Revista Conjuntura Econômico - Vol. 67 n° 02 FEVEREIRO 2013

Dom, 10 de Março de 2013
Seção:
Categoria: Ricardo Bergamini

Fundacao-Getulio-Vargas

 

*Fernando de Holanda Barbosa

 

Hábitos e vícios da política econômica brasileira

 

O ser humano, em qualquer lugar do mundo, age sempre em seu próprio interesse. Esse é o elo comum que independe da etnia, sexo, geografia, religião, cultura e sistemas políticos. James M. Buchanan — Prêmio Nobel de Economia de 1986, que morreu aos 93 anos em 9 de janeiro de 2013 — criou, juntamente com Gordon Tullock, uma área de especialização em economia denominada teoria da escolha pública. Essa área procura compreender os mecanismos de escolhas que não passam pelo mercado, como é o caso, por exemplo, das escolhas feitas pelos políticos e pelos administradores públicos. Esses agentes, como o resto dos mortais, segundo Buchanan e Tullock, não têm como objetivo o interesse público, mas sim o próprio interesse.

 

Os escândalos políticos dos últimos tempos em nosso país, as notícias de uso indevido do dinheiro público nos três poderes, Executivo, Legislativo e Judiciário, nas três esferas, União, estados e municípios, a nomeação de parentes, amantes e afilhados para cargos públicos e/ou de empresas estatais são fatos que não rejeitam a hipótese dos dois economistas.

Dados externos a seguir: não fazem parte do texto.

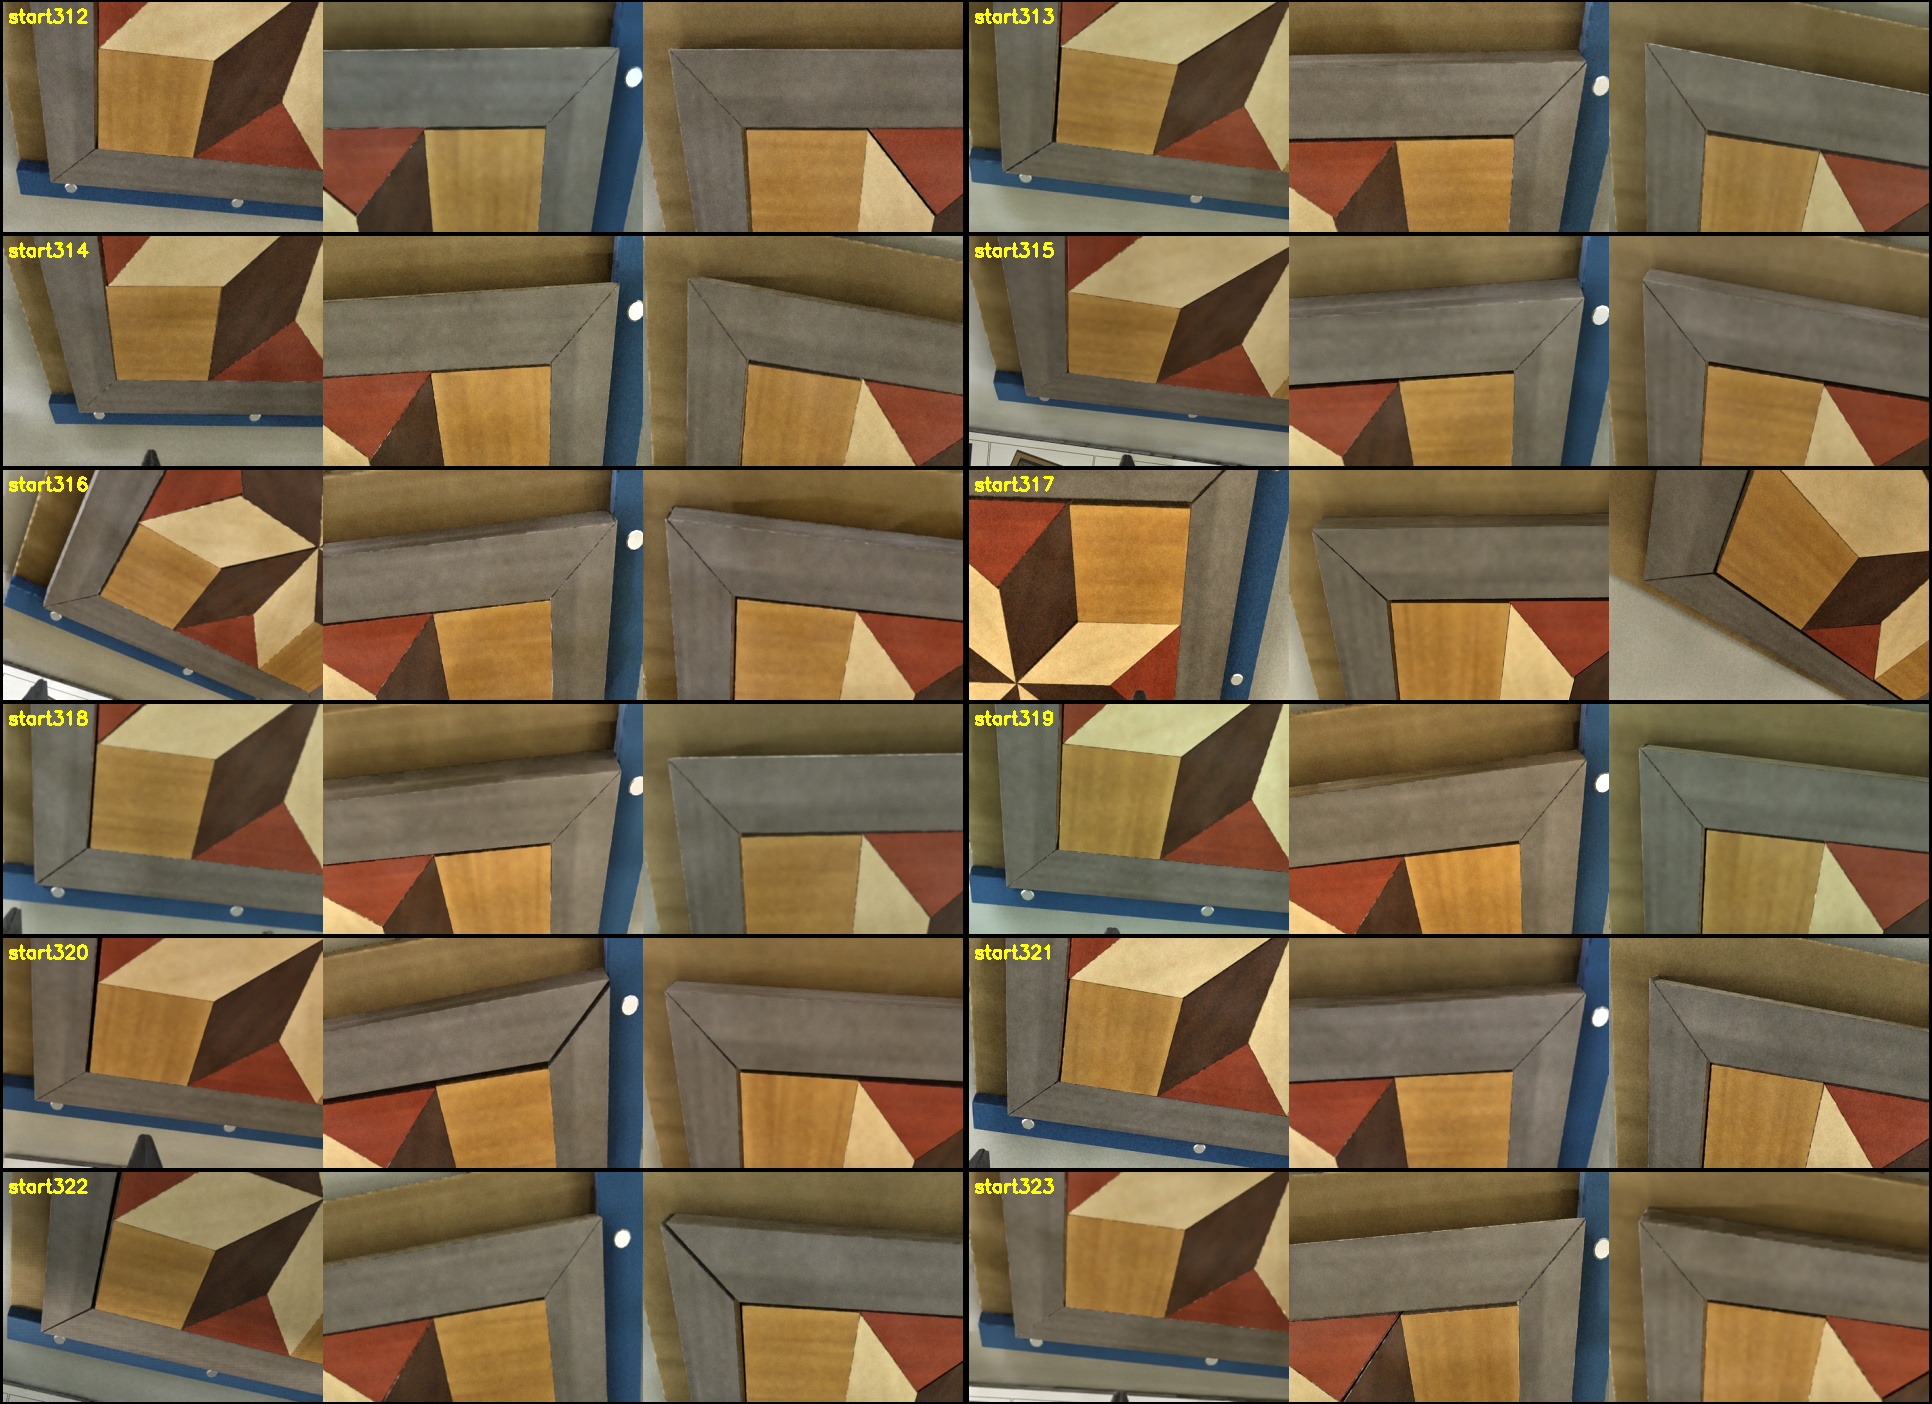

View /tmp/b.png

A grande questão de engenharia social é como construir instituições que impeçam o ser humano, vestido de político e/ou administrador público, de se tornar um predador social.

 

No setor privado, o empresário pode se tornar um predador social ao poluir o meio ambiente, ao cobrar pelo seu produto um preço que embute o poder de mercado, ao não atender às especificações técnicas que seu produto deve satisfazer, ao usar de informação privilegiada para se beneficiar, ao não informar seu cliente do destino que está dando aos recursos aplicados pelo mesmo na instituição financeira. A forma de combater o predador é construindo instituições de regulação que tenham como objetivo reduzir esse problema. Aqui, também, pode-se dizer que o regulador não necessariamente vai agir no interesse público, mas sim no seu próprio interesse. Como desenhar essas instituições para que elas cumpram seus objetivos? Essa não é uma tarefa simples. Mas uma condição necessária é tirá-las das mãos dos políticos, tornando as agências independentes do Poder Executivo, e indicando para a diretoria das mesmas pessoas ilibadas, com currículo e tradição no ramo. A história recente brasileira tem mostrado que nem sempre esse é o caso.

 

Nos últimos meses a imprensa tem noticiado a contabilidade criativa da equipe econômica do governo da presidente Dilma. Um jogo de contas acertou o valor do superávit primário para que se cumprisse a meta previamente fixada pelo governo. Na área de índice de preços alguns prefeitos e governadores foram contatados por membros da equipe econômica para postergar reajustes de tarifas de serviços públicos, com o objetivo de reduzir o índice da inflação no início do ano. A novela do reajuste dos preços dos derivados do petróleo prossegue: a Petrobras arca com o prejuízo e por tabela o etanol se torna economicamente inviável. O governo mata dois coelhos com uma só cajadada.

 

O hábito de o governo maquiar números fiscais e controlar preços no Brasil tem uma longa tradição. Os preços dos derivados do petróleo sempre foram políticos. Por exemplo, na época do ministro Simonsen (governo Geisel) existia a conta petróleo. Ele uma vez disse-me que tinha duas pessoas que entendiam essa conta, ele mesmo e um funcionário da Petrobras. No caso de maquiagem fiscal, usou-se até o expediente de mudar a data do pagamento do funcionalismo público do Poder Executivo para o mês seguinte com o intuito de se reduzir a folha de pagamento num determinado ano (pelo critério de caixa).

 

Como resolver esse imbróglio? O hábito no Brasil tornou-se um vício. Como acabar com o vício? Retirando a droga. Portanto, o desafio é construir instituições que não permitam o uso de contabilidade criativa pela administração pública brasileira. Caso contrário, a história se repetirá com novos personagens.

 

*Fernando de Holanda Barbosa é professor da Escola de Pós-Graduação em Economia da FGV.